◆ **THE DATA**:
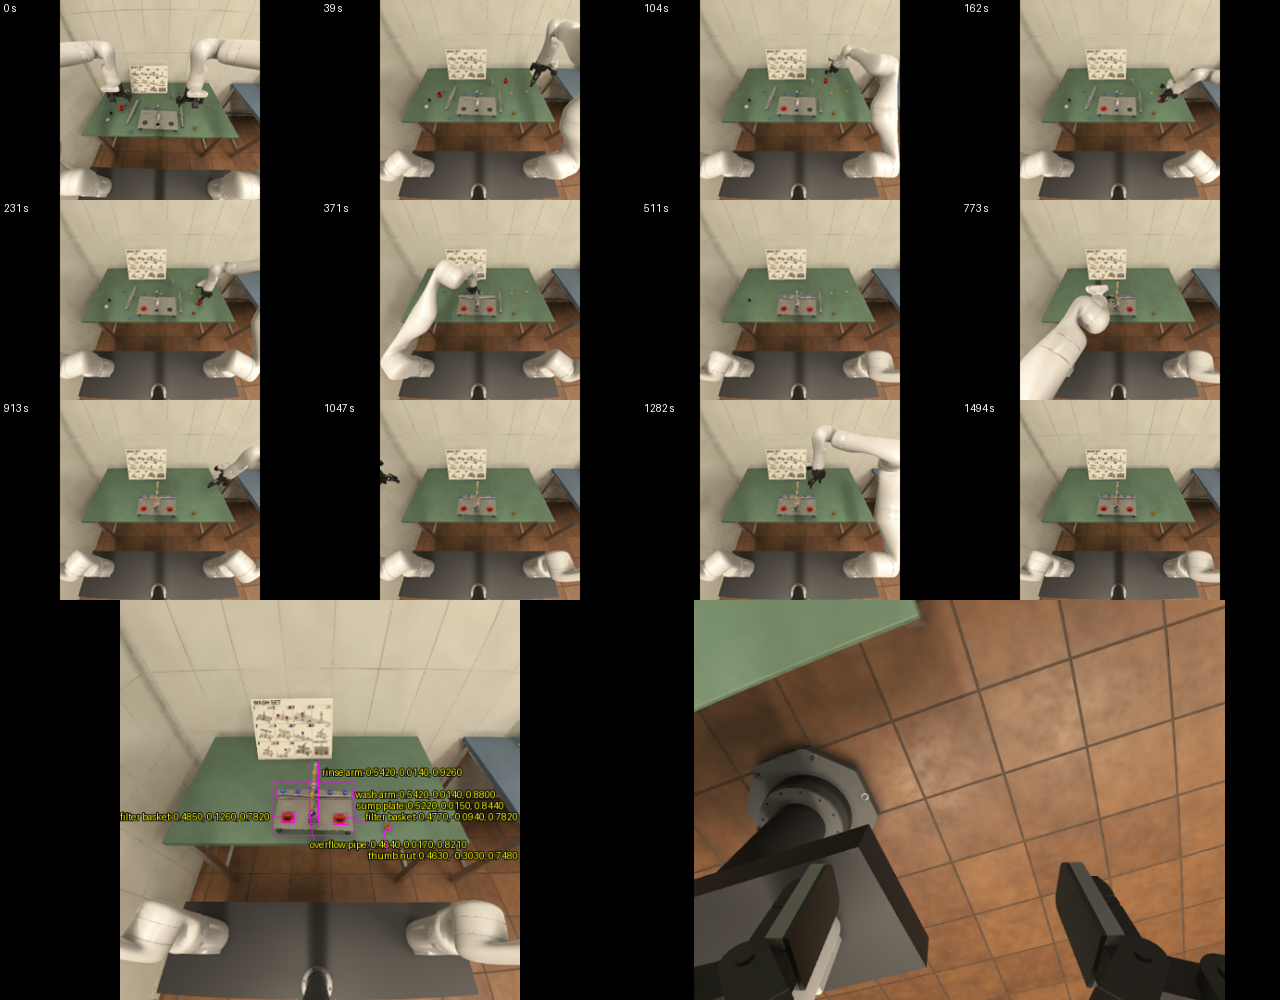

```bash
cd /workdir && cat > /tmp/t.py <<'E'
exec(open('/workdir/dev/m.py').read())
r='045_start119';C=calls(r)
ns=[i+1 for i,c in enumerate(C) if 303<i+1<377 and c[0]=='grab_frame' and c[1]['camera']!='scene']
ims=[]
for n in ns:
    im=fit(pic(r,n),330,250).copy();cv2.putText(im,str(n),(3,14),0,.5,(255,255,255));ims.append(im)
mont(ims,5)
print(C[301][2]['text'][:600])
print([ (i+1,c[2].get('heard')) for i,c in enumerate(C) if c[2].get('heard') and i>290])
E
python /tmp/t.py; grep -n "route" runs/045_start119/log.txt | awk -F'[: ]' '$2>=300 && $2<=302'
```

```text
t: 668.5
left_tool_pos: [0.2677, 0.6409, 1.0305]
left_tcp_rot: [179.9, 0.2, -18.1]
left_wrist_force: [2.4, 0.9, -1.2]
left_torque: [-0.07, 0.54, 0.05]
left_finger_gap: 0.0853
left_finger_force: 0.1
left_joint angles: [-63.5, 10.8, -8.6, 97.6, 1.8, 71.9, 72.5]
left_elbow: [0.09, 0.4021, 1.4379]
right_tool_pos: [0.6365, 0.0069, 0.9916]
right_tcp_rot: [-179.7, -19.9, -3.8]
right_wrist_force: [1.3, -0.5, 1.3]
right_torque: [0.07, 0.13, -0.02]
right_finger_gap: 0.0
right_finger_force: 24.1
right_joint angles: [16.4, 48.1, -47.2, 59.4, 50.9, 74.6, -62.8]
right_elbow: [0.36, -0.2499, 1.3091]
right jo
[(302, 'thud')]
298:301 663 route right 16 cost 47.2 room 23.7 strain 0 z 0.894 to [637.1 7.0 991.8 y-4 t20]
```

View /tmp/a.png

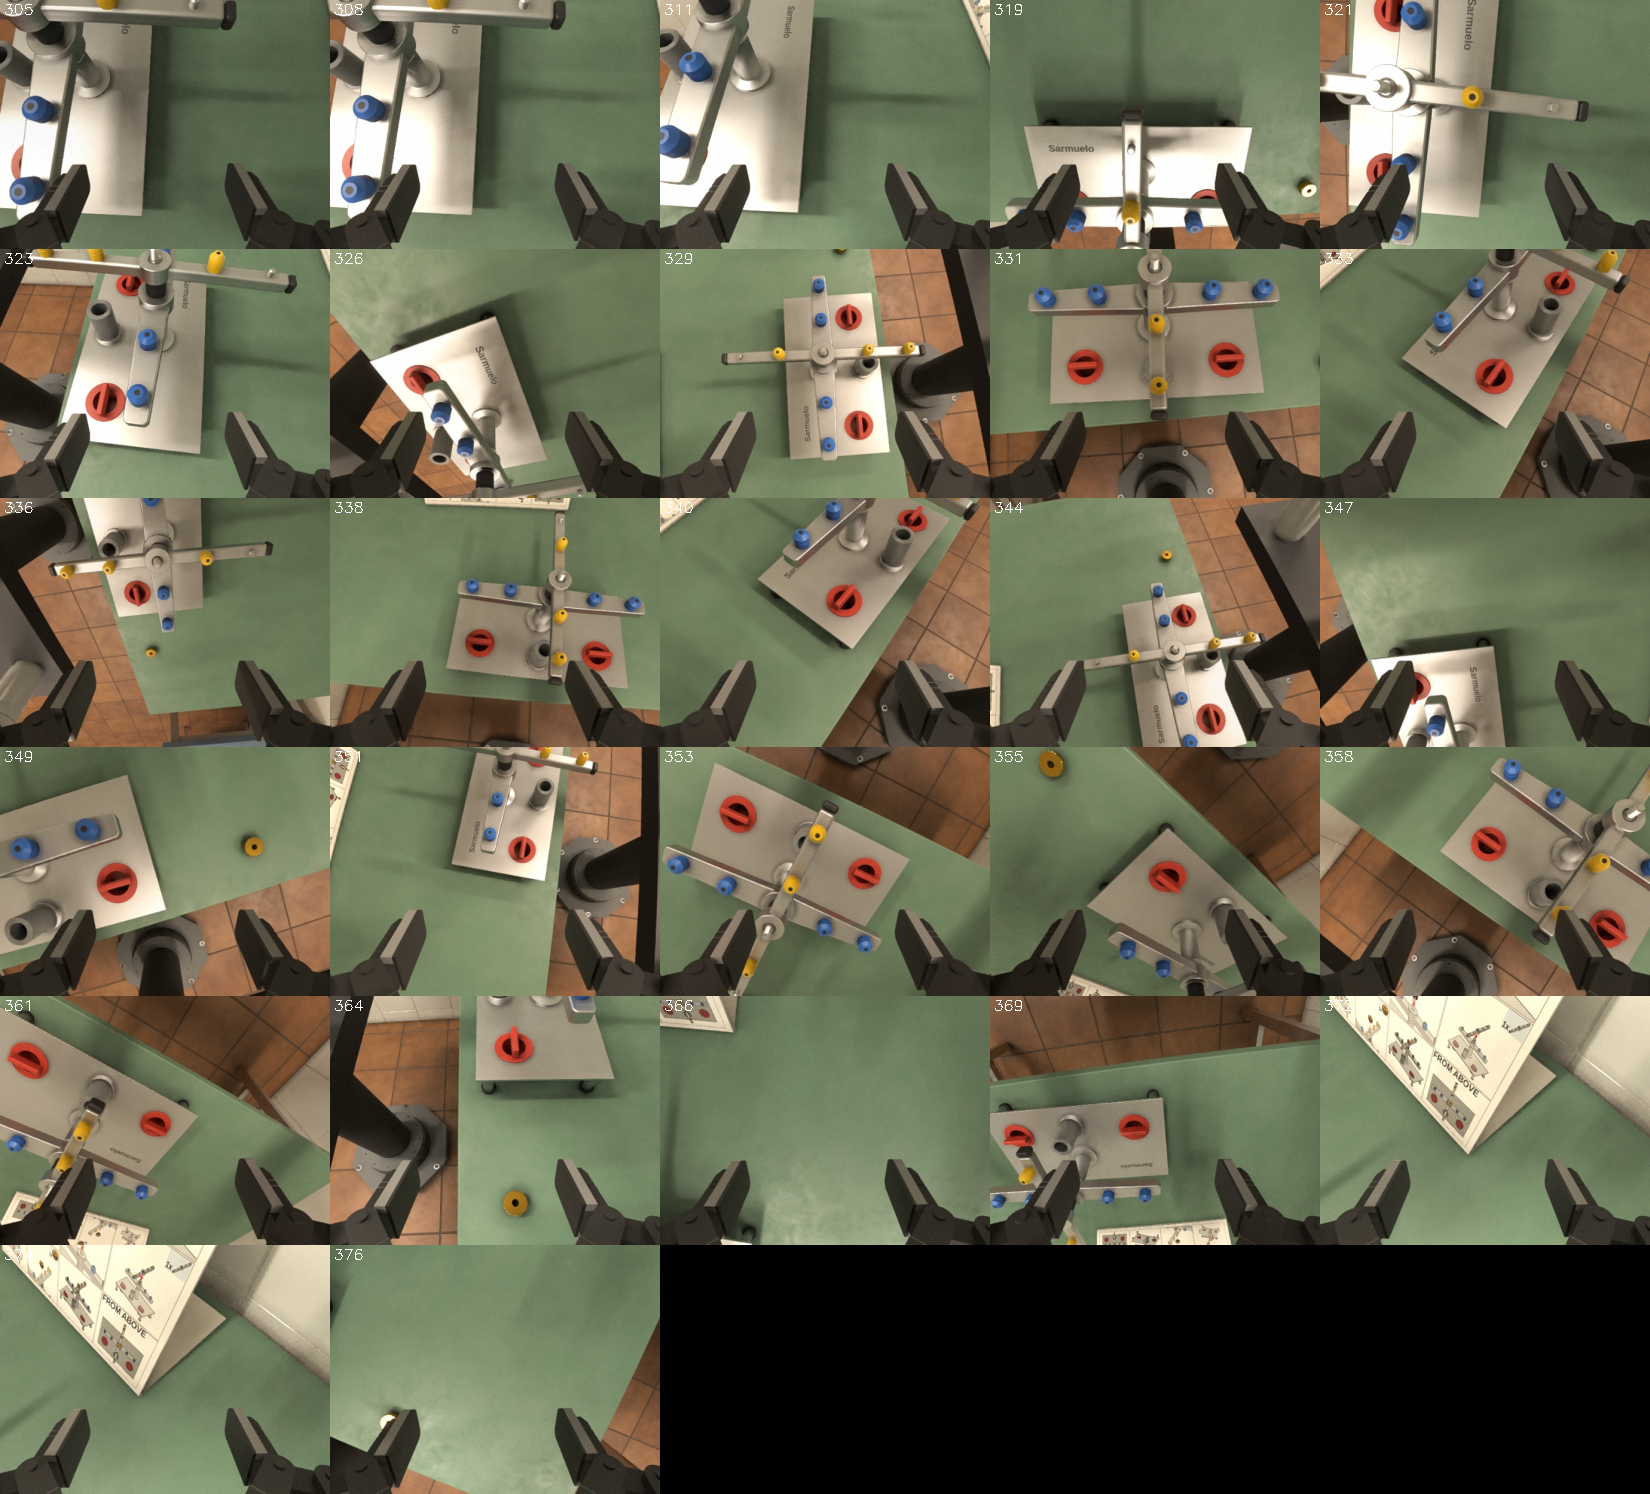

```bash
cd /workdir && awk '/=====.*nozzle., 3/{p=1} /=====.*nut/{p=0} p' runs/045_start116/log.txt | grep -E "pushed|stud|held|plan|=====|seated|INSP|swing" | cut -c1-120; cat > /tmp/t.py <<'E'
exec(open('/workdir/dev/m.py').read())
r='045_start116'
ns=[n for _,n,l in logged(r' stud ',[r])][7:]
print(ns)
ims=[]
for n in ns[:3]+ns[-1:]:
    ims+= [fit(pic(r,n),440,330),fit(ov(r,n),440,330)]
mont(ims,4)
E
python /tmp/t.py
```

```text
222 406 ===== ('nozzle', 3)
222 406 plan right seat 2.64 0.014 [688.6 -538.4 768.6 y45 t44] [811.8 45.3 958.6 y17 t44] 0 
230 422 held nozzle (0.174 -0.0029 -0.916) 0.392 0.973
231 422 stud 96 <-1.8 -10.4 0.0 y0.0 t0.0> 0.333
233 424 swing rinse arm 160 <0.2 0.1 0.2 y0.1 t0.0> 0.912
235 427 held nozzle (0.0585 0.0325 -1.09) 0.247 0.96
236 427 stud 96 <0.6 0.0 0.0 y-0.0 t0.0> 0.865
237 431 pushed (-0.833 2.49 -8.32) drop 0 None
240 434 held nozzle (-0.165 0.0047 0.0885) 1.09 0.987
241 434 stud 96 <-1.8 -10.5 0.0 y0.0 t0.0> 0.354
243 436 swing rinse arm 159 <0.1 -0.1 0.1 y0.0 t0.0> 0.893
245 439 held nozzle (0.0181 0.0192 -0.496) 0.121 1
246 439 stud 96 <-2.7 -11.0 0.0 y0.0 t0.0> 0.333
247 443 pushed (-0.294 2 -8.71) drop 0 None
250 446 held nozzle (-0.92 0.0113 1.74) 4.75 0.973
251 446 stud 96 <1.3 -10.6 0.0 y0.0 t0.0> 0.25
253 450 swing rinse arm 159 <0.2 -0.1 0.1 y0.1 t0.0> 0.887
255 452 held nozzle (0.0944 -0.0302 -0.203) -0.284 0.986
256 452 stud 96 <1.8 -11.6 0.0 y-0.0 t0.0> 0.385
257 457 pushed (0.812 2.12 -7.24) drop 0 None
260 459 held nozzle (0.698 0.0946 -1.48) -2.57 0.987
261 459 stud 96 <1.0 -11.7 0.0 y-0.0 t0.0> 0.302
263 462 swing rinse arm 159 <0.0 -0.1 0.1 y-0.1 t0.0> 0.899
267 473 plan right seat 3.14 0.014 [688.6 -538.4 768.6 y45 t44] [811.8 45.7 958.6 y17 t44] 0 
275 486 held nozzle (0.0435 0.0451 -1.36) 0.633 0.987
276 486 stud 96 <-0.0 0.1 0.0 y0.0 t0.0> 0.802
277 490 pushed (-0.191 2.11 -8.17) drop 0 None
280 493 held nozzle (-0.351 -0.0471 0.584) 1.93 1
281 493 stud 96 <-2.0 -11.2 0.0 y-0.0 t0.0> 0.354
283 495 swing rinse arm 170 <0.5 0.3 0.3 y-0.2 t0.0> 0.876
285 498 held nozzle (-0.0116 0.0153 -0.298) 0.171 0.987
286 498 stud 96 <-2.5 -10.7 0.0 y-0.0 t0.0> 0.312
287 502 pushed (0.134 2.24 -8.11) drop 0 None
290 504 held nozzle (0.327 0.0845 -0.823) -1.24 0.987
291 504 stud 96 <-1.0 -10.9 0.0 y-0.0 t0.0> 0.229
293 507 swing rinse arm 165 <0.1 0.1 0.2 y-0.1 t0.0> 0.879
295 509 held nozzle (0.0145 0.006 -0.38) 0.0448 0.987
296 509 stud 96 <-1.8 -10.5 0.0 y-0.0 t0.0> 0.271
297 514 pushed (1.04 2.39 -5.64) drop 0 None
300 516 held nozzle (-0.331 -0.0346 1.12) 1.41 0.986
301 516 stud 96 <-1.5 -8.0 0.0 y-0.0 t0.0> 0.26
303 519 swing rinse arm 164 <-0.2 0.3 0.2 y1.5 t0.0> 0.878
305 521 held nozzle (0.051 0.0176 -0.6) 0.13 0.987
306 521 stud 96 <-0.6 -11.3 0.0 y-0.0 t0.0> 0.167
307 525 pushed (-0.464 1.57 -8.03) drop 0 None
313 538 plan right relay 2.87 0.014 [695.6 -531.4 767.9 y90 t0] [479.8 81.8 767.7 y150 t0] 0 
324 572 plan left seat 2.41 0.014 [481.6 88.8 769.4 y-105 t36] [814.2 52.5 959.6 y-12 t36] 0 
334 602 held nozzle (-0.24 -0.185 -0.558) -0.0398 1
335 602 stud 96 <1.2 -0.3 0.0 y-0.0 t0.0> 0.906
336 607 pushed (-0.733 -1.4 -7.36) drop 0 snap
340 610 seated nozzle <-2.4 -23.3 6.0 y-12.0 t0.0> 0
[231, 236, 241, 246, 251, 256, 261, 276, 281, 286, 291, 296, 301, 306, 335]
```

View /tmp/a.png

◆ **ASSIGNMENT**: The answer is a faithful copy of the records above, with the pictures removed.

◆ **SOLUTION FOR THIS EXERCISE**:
```bash
cd /workdir && cat > /tmp/t.py <<'E'
exec(open('/workdir/dev/m.py').read())
r='045_start119';C=calls(r)
ns=[i+1 for i,c in enumerate(C) if 303<i+1<377 and c[0]=='grab_frame' and c[1]['camera']!='scene']
ims=[]
for n in ns:
    im=fit(pic(r,n),330,250).copy();cv2.putText(im,str(n),(3,14),0,.5,(255,255,255));ims.append(im)
mont(ims,5)
print(C[301][2]['text'][:600])
print([ (i+1,c[2].get('heard')) for i,c in enumerate(C) if c[2].get('heard') and i>290])
E
python /tmp/t.py; grep -n "route" runs/045_start119/log.txt | awk -F'[: ]' '$2>=300 && $2<=302'
```

```text
t: 668.5
left_tool_pos: [0.2677, 0.6409, 1.0305]
left_tcp_rot: [179.9, 0.2, -18.1]
left_wrist_force: [2.4, 0.9, -1.2]
left_torque: [-0.07, 0.54, 0.05]
left_finger_gap: 0.0853
left_finger_force: 0.1
left_joint angles: [-63.5, 10.8, -8.6, 97.6, 1.8, 71.9, 72.5]
left_elbow: [0.09, 0.4021, 1.4379]
right_tool_pos: [0.6365, 0.0069, 0.9916]
right_tcp_rot: [-179.7, -19.9, -3.8]
right_wrist_force: [1.3, -0.5, 1.3]
right_torque: [0.07, 0.13, -0.02]
right_finger_gap: 0.0
right_finger_force: 24.1
right_joint angles: [16.4, 48.1, -47.2, 59.4, 50.9, 74.6, -62.8]
right_elbow: [0.36, -0.2499, 1.3091]
right jo
[(302, 'thud')]
298:301 663 route right 16 cost 47.2 room 23.7 strain 0 z 0.894 to [637.1 7.0 991.8 y-4 t20]
```

View /tmp/a.png


```bash
cd /workdir && awk '/=====.*nozzle., 3/{p=1} /=====.*nut/{p=0} p' runs/045_start116/log.txt | grep -E "pushed|stud|held|plan|=====|seated|INSP|swing" | cut -c1-120; cat > /tmp/t.py <<'E'
exec(open('/workdir/dev/m.py').read())
r='045_start116'
ns=[n for _,n,l in logged(r' stud ',[r])][7:]
print(ns)
ims=[]
for n in ns[:3]+ns[-1:]:
    ims+= [fit(pic(r,n),440,330),fit(ov(r,n),440,330)]
mont(ims,4)
E
python /tmp/t.py
```

```text
222 406 ===== ('nozzle', 3)
222 406 plan right seat 2.64 0.014 [688.6 -538.4 768.6 y45 t44] [811.8 45.3 958.6 y17 t44] 0 
230 422 held nozzle (0.174 -0.0029 -0.916) 0.392 0.973
231 422 stud 96 <-1.8 -10.4 0.0 y0.0 t0.0> 0.333
233 424 swing rinse arm 160 <0.2 0.1 0.2 y0.1 t0.0> 0.912
235 427 held nozzle (0.0585 0.0325 -1.09) 0.247 0.96
236 427 stud 96 <0.6 0.0 0.0 y-0.0 t0.0> 0.865
237 431 pushed (-0.833 2.49 -8.32) drop 0 None
240 434 held nozzle (-0.165 0.0047 0.0885) 1.09 0.987
241 434 stud 96 <-1.8 -10.5 0.0 y0.0 t0.0> 0.354
243 436 swing rinse arm 159 <0.1 -0.1 0.1 y0.0 t0.0> 0.893
245 439 held nozzle (0.0181 0.0192 -0.496) 0.121 1
246 439 stud 96 <-2.7 -11.0 0.0 y0.0 t0.0> 0.333
247 443 pushed (-0.294 2 -8.71) drop 0 None
250 446 held nozzle (-0.92 0.0113 1.74) 4.75 0.973
251 446 stud 96 <1.3 -10.6 0.0 y0.0 t0.0> 0.25
253 450 swing rinse arm 159 <0.2 -0.1 0.1 y0.1 t0.0> 0.887
255 452 held nozzle (0.0944 -0.0302 -0.203) -0.284 0.986
256 452 stud 96 <1.8 -11.6 0.0 y-0.0 t0.0> 0.385
257 457 pushed (0.812 2.12 -7.24) drop 0 None
260 459 held nozzle (0.698 0.0946 -1.48) -2.57 0.987
261 459 stud 96 <1.0 -11.7 0.0 y-0.0 t0.0> 0.302
263 462 swing rinse arm 159 <0.0 -0.1 0.1 y-0.1 t0.0> 0.899
267 473 plan right seat 3.14 0.014 [688.6 -538.4 768.6 y45 t44] [811.8 45.7 958.6 y17 t44] 0 
275 486 held nozzle (0.0435 0.0451 -1.36) 0.633 0.987
276 486 stud 96 <-0.0 0.1 0.0 y0.0 t0.0> 0.802
277 490 pushed (-0.191 2.11 -8.17) drop 0 None
280 493 held nozzle (-0.351 -0.0471 0.584) 1.93 1
281 493 stud 96 <-2.0 -11.2 0.0 y-0.0 t0.0> 0.354
283 495 swing rinse arm 170 <0.5 0.3 0.3 y-0.2 t0.0> 0.876
285 498 held nozzle (-0.0116 0.0153 -0.298) 0.171 0.987
286 498 stud 96 <-2.5 -10.7 0.0 y-0.0 t0.0> 0.312
287 502 pushed (0.134 2.24 -8.11) drop 0 None
290 504 held nozzle (0.327 0.0845 -0.823) -1.24 0.987
291 504 stud 96 <-1.0 -10.9 0.0 y-0.0 t0.0> 0.229
293 507 swing rinse arm 165 <0.1 0.1 0.2 y-0.1 t0.0> 0.879
295 509 held nozzle (0.0145 0.006 -0.38) 0.0448 0.987
296 509 stud 96 <-1.8 -10.5 0.0 y-0.0 t0.0> 0.271
297 514 pushed (1.04 2.39 -5.64) drop 0 None
300 516 held nozzle (-0.331 -0.0346 1.12) 1.41 0.986
301 516 stud 96 <-1.5 -8.0 0.0 y-0.0 t0.0> 0.26
303 519 swing rinse arm 164 <-0.2 0.3 0.2 y1.5 t0.0> 0.878
305 521 held nozzle (0.051 0.0176 -0.6) 0.13 0.987
306 521 stud 96 <-0.6 -11.3 0.0 y-0.0 t0.0> 0.167
307 525 pushed (-0.464 1.57 -8.03) drop 0 None
313 538 plan right relay 2.87 0.014 [695.6 -531.4 767.9 y90 t0] [479.8 81.8 767.7 y150 t0] 0 
324 572 plan left seat 2.41 0.014 [481.6 88.8 769.4 y-105 t36] [814.2 52.5 959.6 y-12 t36] 0 
334 602 held nozzle (-0.24 -0.185 -0.558) -0.0398 1
335 602 stud 96 <1.2 -0.3 0.0 y-0.0 t0.0> 0.906
336 607 pushed (-0.733 -1.4 -7.36) drop 0 snap
340 610 seated nozzle <-2.4 -23.3 6.0 y-12.0 t0.0> 0
[231, 236, 241, 246, 251, 256, 261, 276, 281, 286, 291, 296, 301, 306, 335]
```

View /tmp/a.png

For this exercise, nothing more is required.